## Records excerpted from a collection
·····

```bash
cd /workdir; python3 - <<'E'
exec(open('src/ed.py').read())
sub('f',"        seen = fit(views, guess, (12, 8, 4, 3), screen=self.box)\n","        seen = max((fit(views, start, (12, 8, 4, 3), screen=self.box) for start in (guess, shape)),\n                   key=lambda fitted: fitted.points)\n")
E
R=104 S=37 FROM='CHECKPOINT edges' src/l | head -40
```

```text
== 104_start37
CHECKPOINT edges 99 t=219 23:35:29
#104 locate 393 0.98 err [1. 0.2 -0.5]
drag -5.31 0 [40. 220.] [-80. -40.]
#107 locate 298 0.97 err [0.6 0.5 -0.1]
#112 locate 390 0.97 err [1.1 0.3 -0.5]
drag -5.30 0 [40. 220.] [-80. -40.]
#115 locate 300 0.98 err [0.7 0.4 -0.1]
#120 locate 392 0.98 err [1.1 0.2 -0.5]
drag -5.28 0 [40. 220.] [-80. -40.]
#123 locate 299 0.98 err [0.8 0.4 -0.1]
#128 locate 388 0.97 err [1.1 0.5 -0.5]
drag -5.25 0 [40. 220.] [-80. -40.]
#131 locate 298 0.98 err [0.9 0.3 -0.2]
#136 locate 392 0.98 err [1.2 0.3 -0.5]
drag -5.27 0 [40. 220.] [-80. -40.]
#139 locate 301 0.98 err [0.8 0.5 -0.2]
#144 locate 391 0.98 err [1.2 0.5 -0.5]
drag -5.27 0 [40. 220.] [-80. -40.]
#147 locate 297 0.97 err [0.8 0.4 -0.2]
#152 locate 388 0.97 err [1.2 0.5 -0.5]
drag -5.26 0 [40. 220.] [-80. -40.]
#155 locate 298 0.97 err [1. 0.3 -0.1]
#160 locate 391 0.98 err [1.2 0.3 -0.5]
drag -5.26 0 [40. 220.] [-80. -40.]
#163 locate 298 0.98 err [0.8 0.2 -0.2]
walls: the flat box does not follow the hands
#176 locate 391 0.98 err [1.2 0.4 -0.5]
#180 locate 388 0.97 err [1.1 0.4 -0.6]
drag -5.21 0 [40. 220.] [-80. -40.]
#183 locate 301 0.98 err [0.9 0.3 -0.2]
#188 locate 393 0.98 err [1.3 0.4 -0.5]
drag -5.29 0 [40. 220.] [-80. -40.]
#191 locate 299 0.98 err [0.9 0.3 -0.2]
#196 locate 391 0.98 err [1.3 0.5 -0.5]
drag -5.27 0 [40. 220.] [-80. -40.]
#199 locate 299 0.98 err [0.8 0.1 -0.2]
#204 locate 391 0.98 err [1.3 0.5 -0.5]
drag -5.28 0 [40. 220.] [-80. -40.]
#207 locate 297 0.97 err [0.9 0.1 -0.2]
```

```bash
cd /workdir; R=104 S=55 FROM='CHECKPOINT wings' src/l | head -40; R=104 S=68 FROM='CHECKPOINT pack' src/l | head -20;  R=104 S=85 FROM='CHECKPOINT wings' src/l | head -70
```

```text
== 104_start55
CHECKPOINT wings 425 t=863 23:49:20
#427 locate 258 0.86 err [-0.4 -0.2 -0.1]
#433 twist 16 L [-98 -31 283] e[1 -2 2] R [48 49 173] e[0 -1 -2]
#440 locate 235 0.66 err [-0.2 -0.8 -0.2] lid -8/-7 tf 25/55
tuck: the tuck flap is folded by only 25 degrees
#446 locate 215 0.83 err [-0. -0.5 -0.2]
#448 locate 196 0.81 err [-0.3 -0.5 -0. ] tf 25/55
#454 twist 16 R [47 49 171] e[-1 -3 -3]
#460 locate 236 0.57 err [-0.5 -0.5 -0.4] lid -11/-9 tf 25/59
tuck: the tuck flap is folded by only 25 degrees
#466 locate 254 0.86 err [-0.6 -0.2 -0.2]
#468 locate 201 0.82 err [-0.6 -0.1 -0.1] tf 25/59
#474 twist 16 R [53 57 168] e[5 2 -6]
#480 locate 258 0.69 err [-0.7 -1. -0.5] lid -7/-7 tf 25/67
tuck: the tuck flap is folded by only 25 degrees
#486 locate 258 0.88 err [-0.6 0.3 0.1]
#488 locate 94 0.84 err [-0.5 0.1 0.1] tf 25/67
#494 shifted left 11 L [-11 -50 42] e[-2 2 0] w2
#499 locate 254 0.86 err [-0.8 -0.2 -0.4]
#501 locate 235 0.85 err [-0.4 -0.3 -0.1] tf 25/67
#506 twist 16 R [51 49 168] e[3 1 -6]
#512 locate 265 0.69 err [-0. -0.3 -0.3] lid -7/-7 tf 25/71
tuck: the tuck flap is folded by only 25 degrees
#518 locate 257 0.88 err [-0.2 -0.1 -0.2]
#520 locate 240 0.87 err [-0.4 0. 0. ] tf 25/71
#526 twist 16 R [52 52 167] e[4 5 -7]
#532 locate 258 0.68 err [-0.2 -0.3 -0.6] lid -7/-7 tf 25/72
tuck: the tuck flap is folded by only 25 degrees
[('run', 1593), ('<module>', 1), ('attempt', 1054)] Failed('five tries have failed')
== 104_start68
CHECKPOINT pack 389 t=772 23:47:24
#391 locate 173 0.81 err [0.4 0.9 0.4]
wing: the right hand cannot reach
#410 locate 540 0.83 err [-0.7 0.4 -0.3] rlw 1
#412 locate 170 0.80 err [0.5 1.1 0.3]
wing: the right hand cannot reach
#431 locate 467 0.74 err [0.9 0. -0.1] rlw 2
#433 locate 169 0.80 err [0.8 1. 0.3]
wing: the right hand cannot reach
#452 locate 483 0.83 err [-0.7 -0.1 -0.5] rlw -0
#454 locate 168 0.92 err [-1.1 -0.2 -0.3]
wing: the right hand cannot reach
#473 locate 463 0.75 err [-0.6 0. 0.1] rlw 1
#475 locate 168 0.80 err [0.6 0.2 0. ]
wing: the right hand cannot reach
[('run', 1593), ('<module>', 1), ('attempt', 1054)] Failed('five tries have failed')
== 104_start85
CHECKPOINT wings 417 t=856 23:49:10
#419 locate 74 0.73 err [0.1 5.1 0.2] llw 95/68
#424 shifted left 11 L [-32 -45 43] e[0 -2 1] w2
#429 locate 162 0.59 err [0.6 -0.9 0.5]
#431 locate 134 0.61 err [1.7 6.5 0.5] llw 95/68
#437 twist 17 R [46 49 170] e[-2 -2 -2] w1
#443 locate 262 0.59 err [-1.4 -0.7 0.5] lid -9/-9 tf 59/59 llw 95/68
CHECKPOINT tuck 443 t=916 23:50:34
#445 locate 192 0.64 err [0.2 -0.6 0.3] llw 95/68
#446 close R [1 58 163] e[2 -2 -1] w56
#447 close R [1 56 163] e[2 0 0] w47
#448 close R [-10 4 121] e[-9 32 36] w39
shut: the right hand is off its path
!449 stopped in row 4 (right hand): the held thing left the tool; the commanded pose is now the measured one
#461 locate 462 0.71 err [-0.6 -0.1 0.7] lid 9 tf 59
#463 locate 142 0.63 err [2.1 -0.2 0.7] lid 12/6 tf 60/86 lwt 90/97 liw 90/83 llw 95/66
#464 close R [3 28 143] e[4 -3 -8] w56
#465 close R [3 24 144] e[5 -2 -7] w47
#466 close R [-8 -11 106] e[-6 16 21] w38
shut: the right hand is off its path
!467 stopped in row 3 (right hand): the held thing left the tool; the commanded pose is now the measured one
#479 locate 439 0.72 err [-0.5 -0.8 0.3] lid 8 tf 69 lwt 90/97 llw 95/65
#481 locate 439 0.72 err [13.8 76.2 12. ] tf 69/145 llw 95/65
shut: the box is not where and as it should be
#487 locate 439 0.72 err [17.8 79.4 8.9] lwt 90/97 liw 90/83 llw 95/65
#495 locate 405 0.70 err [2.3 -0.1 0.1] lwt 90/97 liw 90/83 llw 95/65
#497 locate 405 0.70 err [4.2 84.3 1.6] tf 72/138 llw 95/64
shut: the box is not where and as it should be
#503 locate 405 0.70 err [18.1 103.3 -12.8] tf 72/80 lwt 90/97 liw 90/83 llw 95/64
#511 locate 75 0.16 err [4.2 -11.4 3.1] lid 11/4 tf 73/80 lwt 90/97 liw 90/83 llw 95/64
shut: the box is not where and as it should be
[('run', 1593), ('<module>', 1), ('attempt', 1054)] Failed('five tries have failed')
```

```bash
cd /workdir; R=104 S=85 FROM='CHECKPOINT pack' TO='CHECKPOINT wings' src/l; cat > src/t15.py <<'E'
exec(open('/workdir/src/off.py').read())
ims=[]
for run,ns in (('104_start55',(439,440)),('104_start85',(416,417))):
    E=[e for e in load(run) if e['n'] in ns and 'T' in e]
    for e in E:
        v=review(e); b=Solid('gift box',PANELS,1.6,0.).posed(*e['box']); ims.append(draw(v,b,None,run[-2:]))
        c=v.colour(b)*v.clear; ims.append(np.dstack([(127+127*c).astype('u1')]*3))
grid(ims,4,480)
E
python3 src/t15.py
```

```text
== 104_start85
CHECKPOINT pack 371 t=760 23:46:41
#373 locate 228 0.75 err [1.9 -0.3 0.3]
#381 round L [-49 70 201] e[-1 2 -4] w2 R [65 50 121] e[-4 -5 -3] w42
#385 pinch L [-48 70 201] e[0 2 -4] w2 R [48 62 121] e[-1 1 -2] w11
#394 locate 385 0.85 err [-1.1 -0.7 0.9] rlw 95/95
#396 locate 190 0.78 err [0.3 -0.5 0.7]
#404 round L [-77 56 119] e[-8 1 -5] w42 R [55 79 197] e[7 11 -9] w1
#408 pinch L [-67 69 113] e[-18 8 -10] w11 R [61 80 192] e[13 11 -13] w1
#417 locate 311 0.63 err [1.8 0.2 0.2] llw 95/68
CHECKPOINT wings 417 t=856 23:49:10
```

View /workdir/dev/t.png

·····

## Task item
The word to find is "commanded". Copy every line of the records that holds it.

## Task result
!449 stopped in row 4 (right hand): the held thing left the tool; the commanded pose is now the measured one
!467 stopped in row 3 (right hand): the held thing left the tool; the commanded pose is now the measured one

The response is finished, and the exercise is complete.